Study: Cancer Screenings Lower Among Populations Served by FQHCs

April 29, 2024
States such as Maine and New Hampshire achieved screening rates over 60 percent, while others fell below 35 percent, including Utah, Wyoming and Alabama

A national study published in JAMA Internal Medicine found major gaps in breast, cervical, and colorectal cancer screening use in Federally Qualified Health Centers (FQHCs), relative to overall screening rates in the country.

Led by researchers at the University of Texas MD Anderson Cancer Center and the University of New Mexico (UNM) Comprehensive Cancer Center, the study revealed screening use in FQHCs was 45.4 percent for breast cancer, 51 percent for cervical cancer and 40.2 percent for colorectal cancer, compared to cancer screening rates in the general American population of 78.2 percent, 82.9 percent and 72.3 percent, respectively.

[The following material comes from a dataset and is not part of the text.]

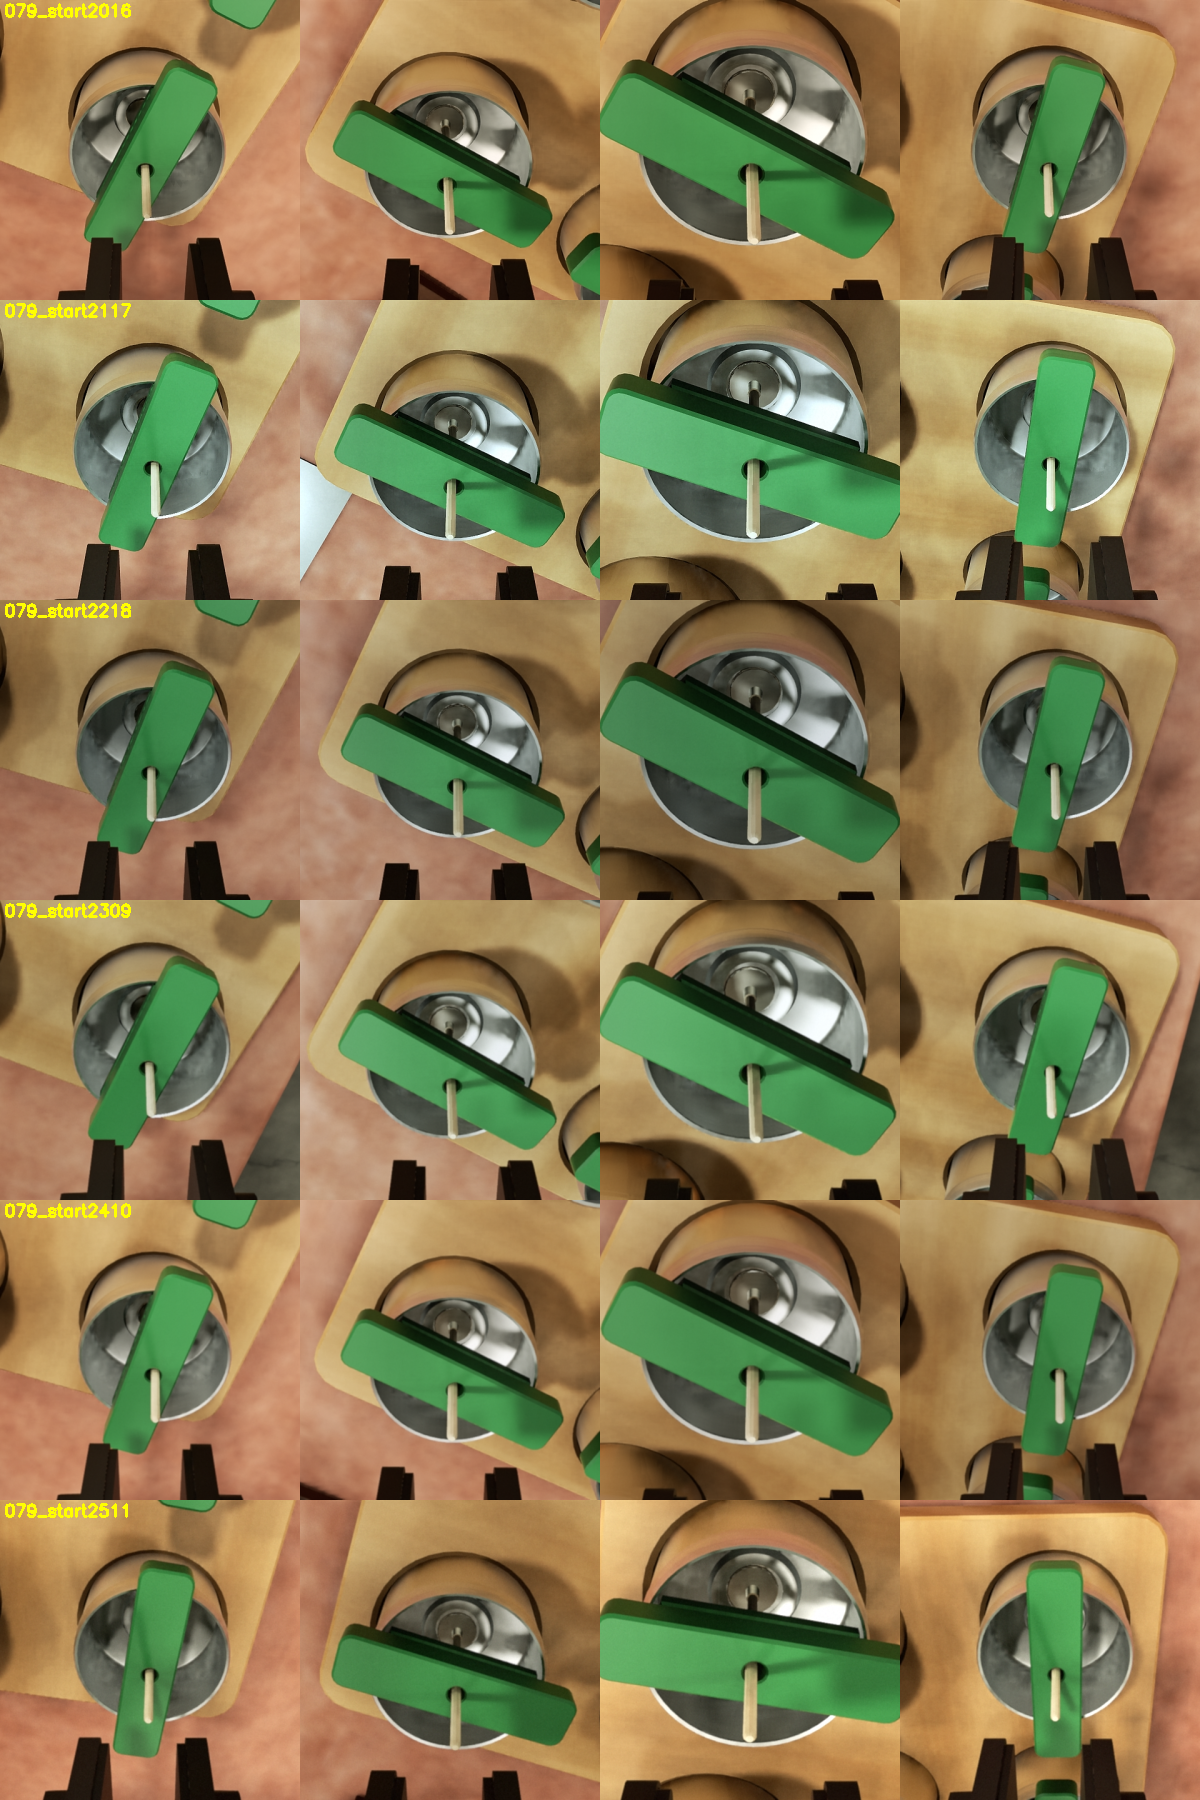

“FQHCs provide high-quality primary care to underserved communities in the US, which are disproportionately comprised of racial and ethnic minorities, people without health insurance, and those living below the poverty level,” said study author Jane Montealegre, Ph.D., in a statement.

“These findings highlight an urgent need to focus on scaling up evidence-based screenings in these populations to mitigate cancer disparities, added Montealegre, associate professor of behavioral science at MD Anderson. 

The U.S. Preventive Services Task Force (USPSTF) offers guidance for the general population to get screened for breast, cervical and colorectal cancer based on age and family history. However, screening use remains suboptimal in many marginalized populations. About 30 million people in the U.S. who might not otherwise have access to medical services currently use FQHCs, the researchers said.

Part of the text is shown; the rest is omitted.